Para pendukung gerakan Muqtada al-Sadr-tokoh pemimpin pejuang Syiah Pasukan Mahdi di Irak-membantah pernyataan militer AS yang mengatakan bahwa al-Sadr melarikan diri ke Iran untuk menghindari operasi keamanan besar-besaran yang digelar di Irak.
Keberadaan al-Sadr, tokoh pejuang Irak yang oleh AS dianggap paling membahayakan ini, sampai sekarang masih menjadi misteri. Dia diduga menghilang sejak tanggal 3 Januari lalu. Al-Sadr bahkan tidak muncul dalam pidato yang sudah dijadwalkan Senin kemarin di kota Najaf, kota basis pertahana al-Sadr dan pengikutnya.

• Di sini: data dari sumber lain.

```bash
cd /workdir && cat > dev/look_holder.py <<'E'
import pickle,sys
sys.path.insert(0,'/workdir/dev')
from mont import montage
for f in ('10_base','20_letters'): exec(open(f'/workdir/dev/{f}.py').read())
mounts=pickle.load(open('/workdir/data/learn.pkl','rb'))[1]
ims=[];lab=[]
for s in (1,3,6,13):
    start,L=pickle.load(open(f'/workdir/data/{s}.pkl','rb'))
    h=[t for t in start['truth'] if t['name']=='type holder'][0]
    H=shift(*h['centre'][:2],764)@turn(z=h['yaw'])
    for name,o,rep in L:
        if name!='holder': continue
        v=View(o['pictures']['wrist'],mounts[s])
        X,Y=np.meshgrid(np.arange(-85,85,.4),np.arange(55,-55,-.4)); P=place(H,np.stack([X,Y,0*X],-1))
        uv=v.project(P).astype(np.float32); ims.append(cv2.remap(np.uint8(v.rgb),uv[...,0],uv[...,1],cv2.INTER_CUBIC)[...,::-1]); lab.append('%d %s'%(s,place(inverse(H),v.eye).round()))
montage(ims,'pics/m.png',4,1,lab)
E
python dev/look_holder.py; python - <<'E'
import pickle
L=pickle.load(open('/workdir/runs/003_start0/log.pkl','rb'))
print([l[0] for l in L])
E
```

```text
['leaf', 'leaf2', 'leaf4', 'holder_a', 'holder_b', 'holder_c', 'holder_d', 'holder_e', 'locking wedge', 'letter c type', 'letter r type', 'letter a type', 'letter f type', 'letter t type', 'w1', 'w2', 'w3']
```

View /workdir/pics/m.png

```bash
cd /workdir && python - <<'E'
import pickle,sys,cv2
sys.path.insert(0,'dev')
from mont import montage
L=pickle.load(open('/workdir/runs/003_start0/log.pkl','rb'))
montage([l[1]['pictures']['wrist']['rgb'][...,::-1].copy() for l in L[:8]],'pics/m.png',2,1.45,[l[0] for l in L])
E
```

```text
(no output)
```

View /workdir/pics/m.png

Anggota parlemen dan pejabat pemerintah Irak yang loyal pada al-Sadr membantah informasi yang mengatakan bahwa pemimpin Pasukan Mahdi itu telah meninggalkan Irak. Namun mereka menolak mengatakan di mana keberadaan al-Sadr sekarang dengan alasan demi keselamatan tokoh itu. Menurut seorang pembantu al-Sadr yang tidak mau disebut namanya, al-Sadr sekarang hidup berpindah-pindah tempat. Setiap malam al-Sadr tidur di lokasi yang berbeda-beda untuk berjaga-jaga dari kemungkinan serangan.
Sebelum menghilang, penjagaan terhadap tokoh Muqtada al-Sadr sudah diperketat. Ketika ia memberikan ceramah di sebuah masjid di Kufa, dekat kota Najaf, para penjaganya mengatur strategi konvoi untuk mengelabui kelompok-kelompok yang ingin menyerang al-Sadr. Para penjaga al-Sadr mengaku khawatir dengan serangan dari kelompok saingan mereka yang juga Syiah, termasuk serangan dari pasukan AS dan pembunuh bayaran dari kelompok ekstrimis Sunni.
Juru bicara sayap politik kelompok al-Sadr, Saleh al-Ukaili menilai klaim AS yang menyebut al-Sadr melarikan diri ke Iran adalah bagian dari "perang psikologis" yang dilancarkan AS. Tujuannya untuk mendorong al-Sadr agar muncul ke publik sehingga memudahkan pasukan AS untuk menangkapnya.
"Muqtada al-Sadr adalah seorang pemimpin yang berani, dan dia tidak akan meninggalkan arena pertempuran, " kata al-Ukaili.
Salah satu orang terdekat al-Sadr yang tidak mau disebut namanya menduga al-Sadr sengaja membuat cerita soal pelariannya ke Iran untuk membuat bingung AS. Sementara di Najaf, seorang staff al-Sadr mengatakan bahwa al-Sadr memutuskan untuk tidak menerima tamu selama bulan Muharram dan Safar, karena bulan-bulan itu bulan suci.
Al-Sadr dan keluarganya menjadi tokoh yang cukup terpandang di Timur Tengah dan mendapat kehormatan tinggal di Irak pada masa pemerintahan Saddam Hussein. Berbeda dengan tokoh-tokoh Syiah lainnya, yang awalnya hanya menjadi pengungsi pada masa perang Iran-Irak pada tahun 1980-1988. Meski demikian, ayah dan mertua al-Sadr dikabarkan dibunuh oleh rejim Saddam Hussein.
Al-Sadr bersama kelompok pejuangnya, dikenal paling gencar melakukan perlawanan terhadap pasukan koalisi AS, sehingga ia menjadi salah satu target utama AS. Otoritas AS di Irak bersumpah untuk memberangus Pasukan Mahdi di jalan-jalan Irak. AS juga menekan PM Irak, Nuri al-Maliki untuk menyampaikan pada al-Sadr bahwa ia tidak akan lama melindungi pasukannya dari pasukan AS.
Pekan lalu, pasukan gabungan AS dan Irak menyerbu kantor kementerian kesehatan di Baghdad yang berada di bawah kontrol al-Sadr. Dalam penyerbuan itu, Deputi Menteri Kesehatan, Hakim al-Zamili ditangkap dengan tuduhan telah menyalurkan dana jutaan dollah ke Pasukan Mahdi dan memberi izin pasukan berani mati untuk menggunakan ambulan dan rumah sakit-rumah sakit pemerintah untuk keperluan penculikan dan pembunuhan. (ln/guardian).